It’s time for another installment of “a day in the life of an awesome physics student at Embry-Riddle.”
Well the summer is in full swing; I had my first exam on Thursday, which was also my first exam of grad school, as the class I’m taking is my first master’s class for the accelerated degree. I was really confident, which means I either aced the exam or bombed it – you never really know until you get your results back. I’ve never taken summer classes before, but so far I think it’s pretty awesome. The material moves at a quick yet manageable pace, and it’s nice to only have one class to worry about after the last four semesters of 16-17 credits. My only complaint about summer classes is the “summer” part – why is it so hot outside? It’s unnatural. I really wasn’t born to live in the south; I can handle a -20º wind-chill, but as soon as the thermometer climbs above 90º that’s when I give up and hide inside. Not to mention it rains so much! (I promise I won’t complain about the weather in every entry.)
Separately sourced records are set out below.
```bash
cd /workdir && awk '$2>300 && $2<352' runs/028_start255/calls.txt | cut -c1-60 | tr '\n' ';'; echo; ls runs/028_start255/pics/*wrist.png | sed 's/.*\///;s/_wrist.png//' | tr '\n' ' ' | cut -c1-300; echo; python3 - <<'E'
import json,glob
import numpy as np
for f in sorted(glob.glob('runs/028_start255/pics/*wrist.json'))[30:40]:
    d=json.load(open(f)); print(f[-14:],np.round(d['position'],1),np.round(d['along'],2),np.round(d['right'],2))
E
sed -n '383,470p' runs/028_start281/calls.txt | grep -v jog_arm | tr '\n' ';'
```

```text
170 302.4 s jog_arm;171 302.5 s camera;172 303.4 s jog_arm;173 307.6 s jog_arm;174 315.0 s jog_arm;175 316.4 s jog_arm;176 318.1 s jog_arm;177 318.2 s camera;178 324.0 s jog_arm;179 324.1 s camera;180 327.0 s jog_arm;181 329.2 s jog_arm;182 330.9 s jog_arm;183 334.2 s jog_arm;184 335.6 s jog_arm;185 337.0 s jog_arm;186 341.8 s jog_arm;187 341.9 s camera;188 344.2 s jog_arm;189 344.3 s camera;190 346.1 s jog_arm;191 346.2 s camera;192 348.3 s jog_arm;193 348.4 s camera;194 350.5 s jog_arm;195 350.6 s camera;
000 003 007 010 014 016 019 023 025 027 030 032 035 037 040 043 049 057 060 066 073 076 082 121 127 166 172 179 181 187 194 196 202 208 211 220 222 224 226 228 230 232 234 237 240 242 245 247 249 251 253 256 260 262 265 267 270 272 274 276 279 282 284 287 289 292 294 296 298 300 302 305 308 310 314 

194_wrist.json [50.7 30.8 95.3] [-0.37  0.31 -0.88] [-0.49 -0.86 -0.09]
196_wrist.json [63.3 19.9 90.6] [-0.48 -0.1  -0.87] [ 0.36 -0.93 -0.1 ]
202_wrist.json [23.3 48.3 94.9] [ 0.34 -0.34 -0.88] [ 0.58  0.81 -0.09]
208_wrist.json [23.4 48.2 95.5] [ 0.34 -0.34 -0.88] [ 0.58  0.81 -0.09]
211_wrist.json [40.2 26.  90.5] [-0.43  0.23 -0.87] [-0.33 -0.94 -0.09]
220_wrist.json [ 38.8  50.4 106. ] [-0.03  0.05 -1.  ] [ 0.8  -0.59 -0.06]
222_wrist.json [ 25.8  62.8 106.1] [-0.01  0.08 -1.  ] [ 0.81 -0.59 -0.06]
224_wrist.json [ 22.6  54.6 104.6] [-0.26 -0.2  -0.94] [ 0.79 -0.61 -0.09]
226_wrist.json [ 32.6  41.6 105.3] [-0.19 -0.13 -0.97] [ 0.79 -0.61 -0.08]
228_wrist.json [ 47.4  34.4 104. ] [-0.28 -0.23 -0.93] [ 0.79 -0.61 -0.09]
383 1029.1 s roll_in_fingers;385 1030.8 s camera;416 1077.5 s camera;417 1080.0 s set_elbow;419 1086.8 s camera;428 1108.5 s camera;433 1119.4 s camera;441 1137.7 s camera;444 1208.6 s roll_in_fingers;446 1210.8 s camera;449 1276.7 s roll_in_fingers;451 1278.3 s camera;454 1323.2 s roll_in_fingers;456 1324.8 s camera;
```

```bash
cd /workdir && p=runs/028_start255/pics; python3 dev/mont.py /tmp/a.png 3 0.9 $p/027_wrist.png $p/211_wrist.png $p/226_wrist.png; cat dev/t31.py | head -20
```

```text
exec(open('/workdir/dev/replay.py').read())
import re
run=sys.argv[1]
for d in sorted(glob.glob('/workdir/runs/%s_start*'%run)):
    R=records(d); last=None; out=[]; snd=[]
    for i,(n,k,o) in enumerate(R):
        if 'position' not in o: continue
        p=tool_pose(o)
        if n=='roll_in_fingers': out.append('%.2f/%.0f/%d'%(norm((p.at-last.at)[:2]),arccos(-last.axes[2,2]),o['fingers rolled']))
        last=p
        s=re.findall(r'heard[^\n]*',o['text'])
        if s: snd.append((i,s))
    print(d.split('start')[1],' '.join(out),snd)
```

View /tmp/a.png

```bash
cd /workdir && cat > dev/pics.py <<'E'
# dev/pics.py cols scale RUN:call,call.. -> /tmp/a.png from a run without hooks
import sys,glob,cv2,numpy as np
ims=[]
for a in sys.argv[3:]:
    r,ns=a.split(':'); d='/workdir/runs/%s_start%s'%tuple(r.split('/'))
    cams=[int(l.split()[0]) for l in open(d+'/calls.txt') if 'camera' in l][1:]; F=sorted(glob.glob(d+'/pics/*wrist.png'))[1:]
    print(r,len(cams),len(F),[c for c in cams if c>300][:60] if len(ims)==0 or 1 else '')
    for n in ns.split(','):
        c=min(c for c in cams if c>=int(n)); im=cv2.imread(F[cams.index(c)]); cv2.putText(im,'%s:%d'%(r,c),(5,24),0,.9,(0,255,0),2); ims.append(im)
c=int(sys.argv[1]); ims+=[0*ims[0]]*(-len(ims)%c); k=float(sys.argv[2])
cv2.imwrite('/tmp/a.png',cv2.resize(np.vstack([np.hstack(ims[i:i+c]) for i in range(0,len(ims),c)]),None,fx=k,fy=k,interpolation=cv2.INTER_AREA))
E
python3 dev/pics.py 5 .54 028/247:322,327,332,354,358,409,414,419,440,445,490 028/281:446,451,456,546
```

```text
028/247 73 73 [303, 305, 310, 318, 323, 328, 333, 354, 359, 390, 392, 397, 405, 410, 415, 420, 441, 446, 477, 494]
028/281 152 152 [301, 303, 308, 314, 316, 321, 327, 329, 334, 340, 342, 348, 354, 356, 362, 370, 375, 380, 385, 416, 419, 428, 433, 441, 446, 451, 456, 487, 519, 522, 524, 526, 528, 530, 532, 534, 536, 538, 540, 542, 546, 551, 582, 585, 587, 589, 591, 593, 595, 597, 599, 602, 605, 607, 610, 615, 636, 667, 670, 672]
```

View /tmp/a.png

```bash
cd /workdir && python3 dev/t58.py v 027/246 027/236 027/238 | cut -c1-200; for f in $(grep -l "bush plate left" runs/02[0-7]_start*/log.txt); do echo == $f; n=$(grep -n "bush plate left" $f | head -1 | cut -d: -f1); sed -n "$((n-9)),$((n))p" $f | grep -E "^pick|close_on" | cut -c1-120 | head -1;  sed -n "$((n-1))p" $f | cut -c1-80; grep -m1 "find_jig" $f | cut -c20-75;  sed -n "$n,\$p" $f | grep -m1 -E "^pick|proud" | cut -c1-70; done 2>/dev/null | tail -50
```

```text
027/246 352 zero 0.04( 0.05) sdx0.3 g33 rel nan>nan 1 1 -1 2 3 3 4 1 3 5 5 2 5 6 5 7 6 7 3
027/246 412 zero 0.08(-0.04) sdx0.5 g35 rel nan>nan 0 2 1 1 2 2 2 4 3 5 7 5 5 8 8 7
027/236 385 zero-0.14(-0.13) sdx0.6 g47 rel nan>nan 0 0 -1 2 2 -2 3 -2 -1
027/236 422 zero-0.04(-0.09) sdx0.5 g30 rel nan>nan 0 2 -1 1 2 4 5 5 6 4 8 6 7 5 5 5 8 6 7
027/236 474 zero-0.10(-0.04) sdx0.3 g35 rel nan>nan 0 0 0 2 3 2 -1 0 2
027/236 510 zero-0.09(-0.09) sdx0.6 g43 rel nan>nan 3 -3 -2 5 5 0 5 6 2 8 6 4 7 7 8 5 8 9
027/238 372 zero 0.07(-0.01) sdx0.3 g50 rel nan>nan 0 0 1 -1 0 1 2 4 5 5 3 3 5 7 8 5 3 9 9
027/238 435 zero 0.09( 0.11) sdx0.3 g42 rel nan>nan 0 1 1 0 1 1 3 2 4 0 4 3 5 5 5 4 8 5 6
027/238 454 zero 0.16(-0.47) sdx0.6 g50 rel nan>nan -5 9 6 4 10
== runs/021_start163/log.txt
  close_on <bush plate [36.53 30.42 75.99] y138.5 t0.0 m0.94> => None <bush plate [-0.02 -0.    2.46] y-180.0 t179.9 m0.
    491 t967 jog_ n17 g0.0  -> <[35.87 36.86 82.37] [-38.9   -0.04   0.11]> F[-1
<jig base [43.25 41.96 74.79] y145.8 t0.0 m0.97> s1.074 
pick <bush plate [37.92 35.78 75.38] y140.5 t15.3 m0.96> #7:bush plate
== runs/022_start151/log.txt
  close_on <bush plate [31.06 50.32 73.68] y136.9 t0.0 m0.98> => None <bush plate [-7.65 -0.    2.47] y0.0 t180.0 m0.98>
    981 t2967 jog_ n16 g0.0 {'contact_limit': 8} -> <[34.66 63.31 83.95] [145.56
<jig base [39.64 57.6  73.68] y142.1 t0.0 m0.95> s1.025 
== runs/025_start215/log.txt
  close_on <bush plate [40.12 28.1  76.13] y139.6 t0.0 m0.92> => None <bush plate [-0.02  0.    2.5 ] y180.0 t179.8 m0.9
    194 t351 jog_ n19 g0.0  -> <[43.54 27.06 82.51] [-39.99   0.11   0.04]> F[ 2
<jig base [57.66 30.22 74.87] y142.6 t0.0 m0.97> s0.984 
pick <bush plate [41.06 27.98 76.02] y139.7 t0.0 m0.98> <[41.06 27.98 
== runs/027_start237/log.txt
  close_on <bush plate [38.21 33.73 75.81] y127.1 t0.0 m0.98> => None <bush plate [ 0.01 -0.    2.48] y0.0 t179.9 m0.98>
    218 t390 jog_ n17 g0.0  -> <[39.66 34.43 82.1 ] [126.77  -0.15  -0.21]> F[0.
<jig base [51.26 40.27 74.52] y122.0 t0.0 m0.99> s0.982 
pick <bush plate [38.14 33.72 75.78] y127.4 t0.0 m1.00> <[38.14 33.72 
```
I’ve had a lot of free time, which is unusual for me, so it’s been nice. Lately I’ve been learning some new acoustic guitar songs, watching old seasons of Buffy the Vampire Slayer, and leveling a blood elf warlock. And let me just take a moment to talk about how much I love living in my own apartment off campus. Everything is finally clean, unpacked, and decorated to my liking, and I can listen to loud music in any room at any time and nobody complains about my volume, musical tastes, or singing. It’s great. I live only two minutes from campus, so it’s a nice, short commute every day. Once I figure out how to reduce my electric bill everything will be perfect!
Image of Mars’ Gale Crater from Google Earth. This location was used to generate the profile used in our acoustic wave simulations. Gale Crater was the landing site of NASA’s Curiosity rover, which landed last year.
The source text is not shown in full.